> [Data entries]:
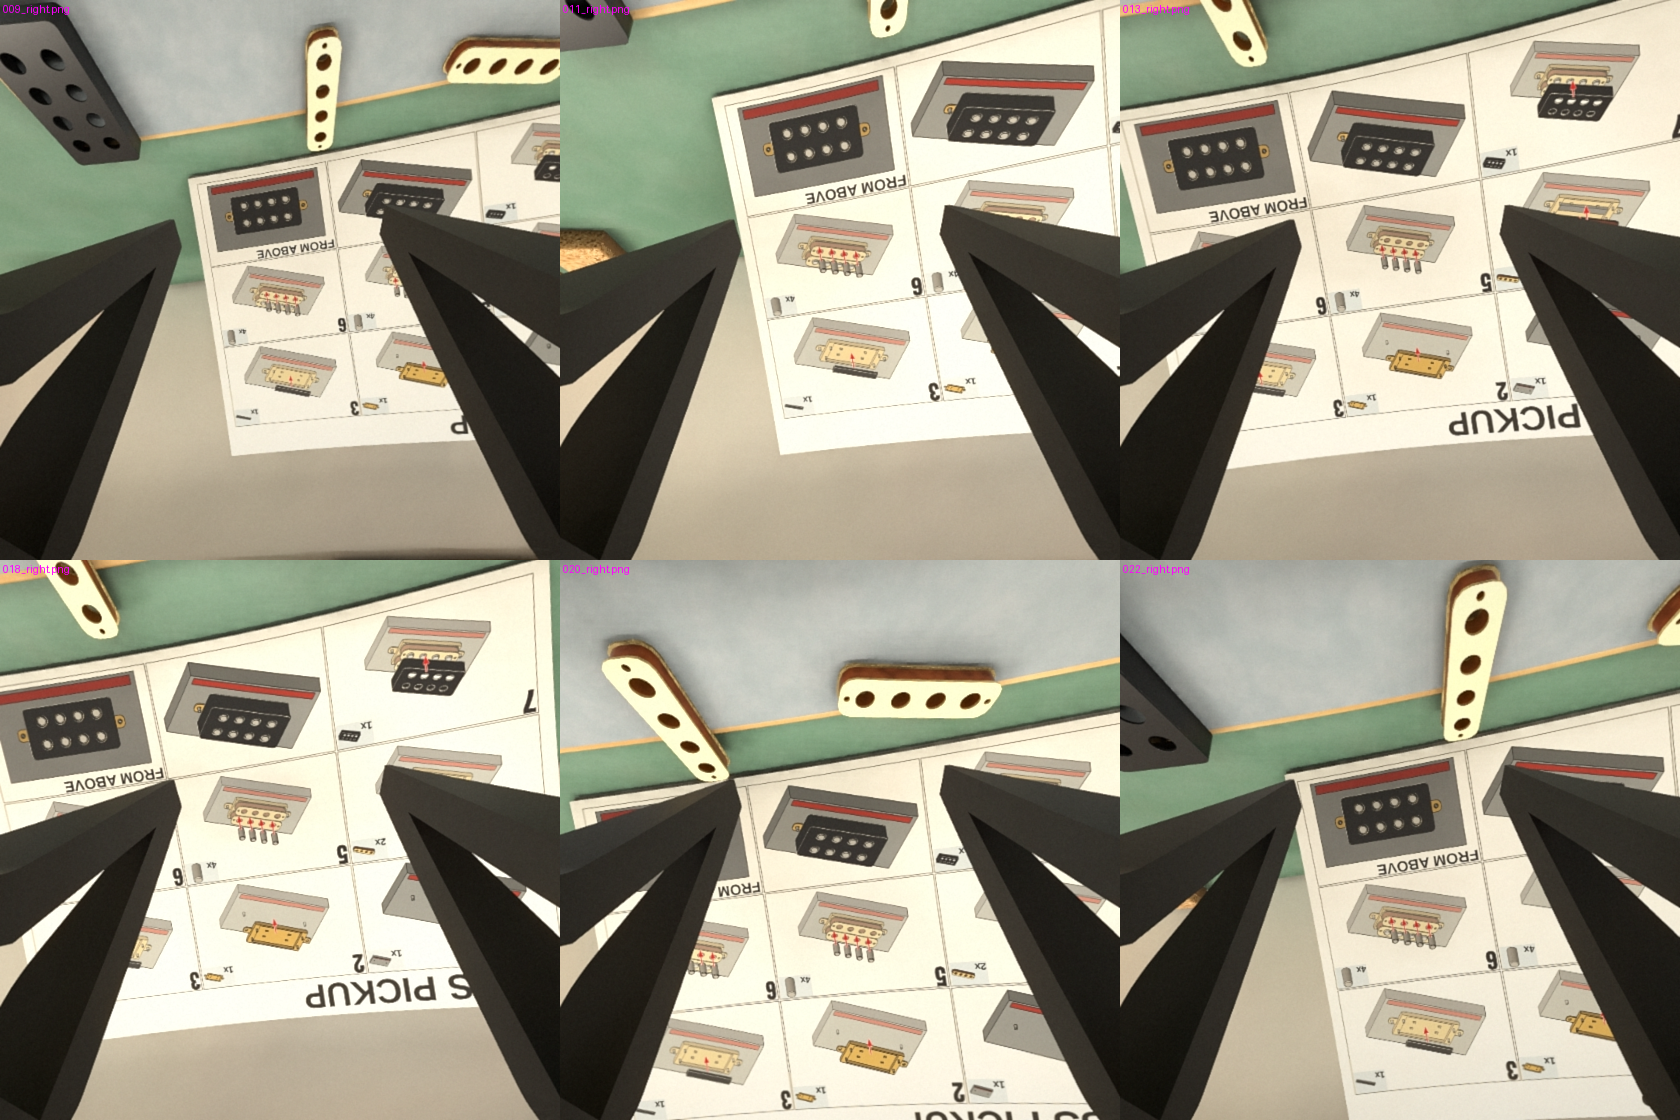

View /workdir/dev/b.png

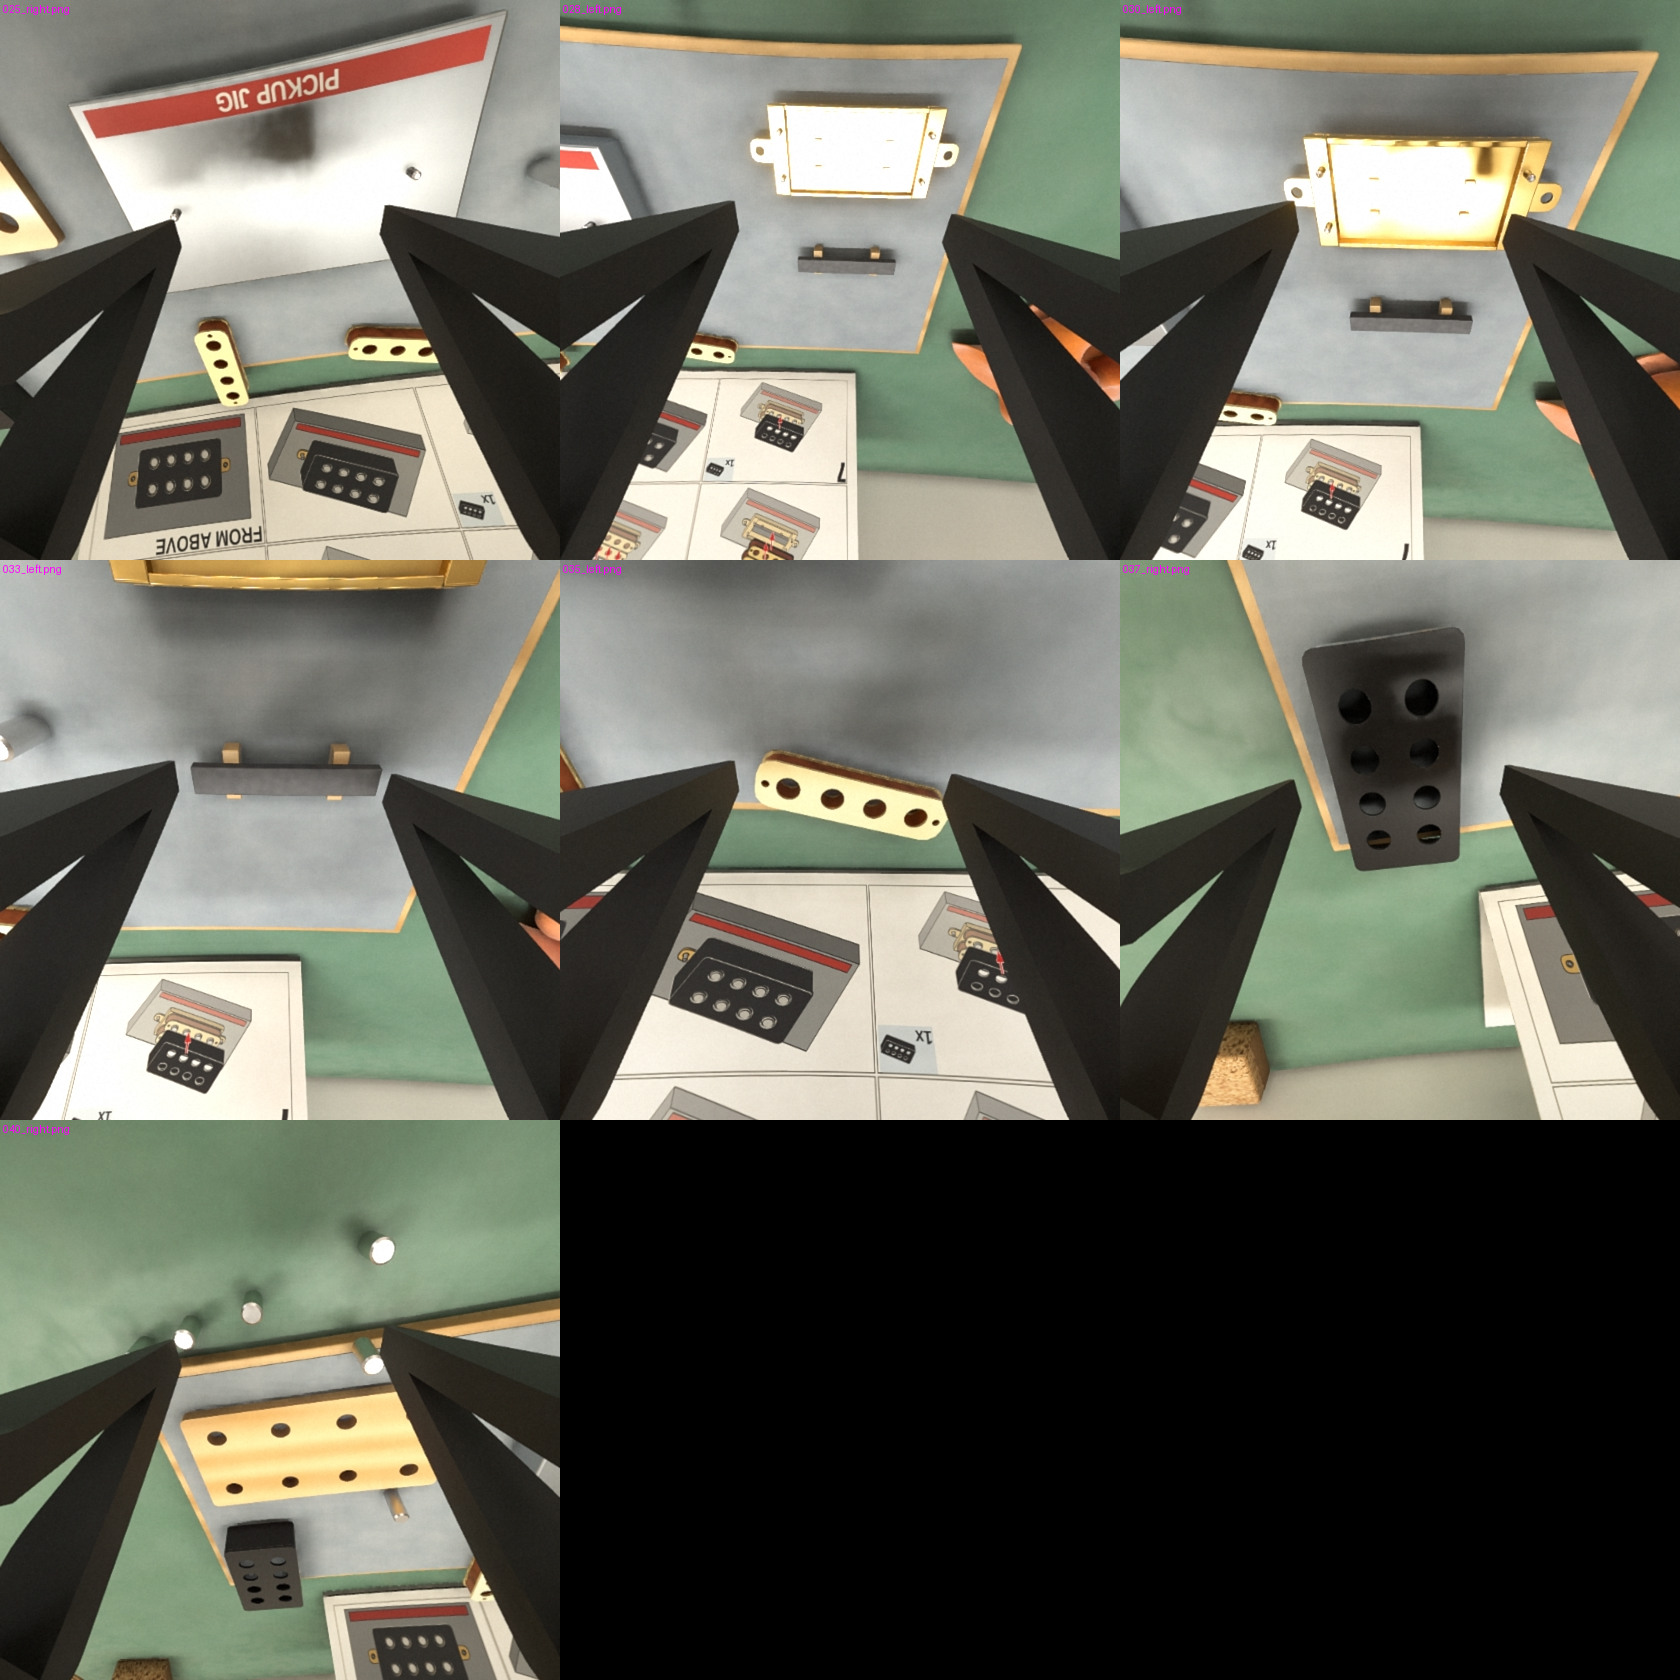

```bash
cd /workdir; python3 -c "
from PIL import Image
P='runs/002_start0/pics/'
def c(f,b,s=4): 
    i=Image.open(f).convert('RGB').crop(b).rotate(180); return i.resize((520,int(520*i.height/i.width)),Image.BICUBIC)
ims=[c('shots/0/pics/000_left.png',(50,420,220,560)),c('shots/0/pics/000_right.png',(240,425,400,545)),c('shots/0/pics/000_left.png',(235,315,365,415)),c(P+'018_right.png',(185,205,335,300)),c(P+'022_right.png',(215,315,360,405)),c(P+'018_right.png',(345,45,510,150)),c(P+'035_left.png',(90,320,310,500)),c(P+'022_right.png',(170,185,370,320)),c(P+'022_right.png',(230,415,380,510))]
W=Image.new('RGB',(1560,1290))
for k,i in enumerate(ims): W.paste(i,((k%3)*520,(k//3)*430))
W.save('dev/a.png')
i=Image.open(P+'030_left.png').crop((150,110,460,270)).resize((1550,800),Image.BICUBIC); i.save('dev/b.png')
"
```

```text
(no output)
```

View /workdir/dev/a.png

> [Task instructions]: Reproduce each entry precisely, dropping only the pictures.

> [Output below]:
View /workdir/dev/b.png


```bash
cd /workdir; python3 -c "
from PIL import Image
P='runs/002_start0/pics/'
def c(f,b,s=4): 
    i=Image.open(f).convert('RGB').crop(b).rotate(180); return i.resize((520,int(520*i.height/i.width)),Image.BICUBIC)
ims=[c('shots/0/pics/000_left.png',(50,420,220,560)),c('shots/0/pics/000_right.png',(240,425,400,545)),c('shots/0/pics/000_left.png',(235,315,365,415)),c(P+'018_right.png',(185,205,335,300)),c(P+'022_right.png',(215,315,360,405)),c(P+'018_right.png',(345,45,510,150)),c(P+'035_left.png',(90,320,310,500)),c(P+'022_right.png',(170,185,370,320)),c(P+'022_right.png',(230,415,380,510))]
W=Image.new('RGB',(1560,1290))
for k,i in enumerate(ims): W.paste(i,((k%3)*520,(k//3)*430))
W.save('dev/a.png')
i=Image.open(P+'030_left.png').crop((150,110,460,270)).resize((1550,800),Image.BICUBIC); i.save('dev/b.png')
"
```

```text
(no output)
```

View /workdir/dev/a.png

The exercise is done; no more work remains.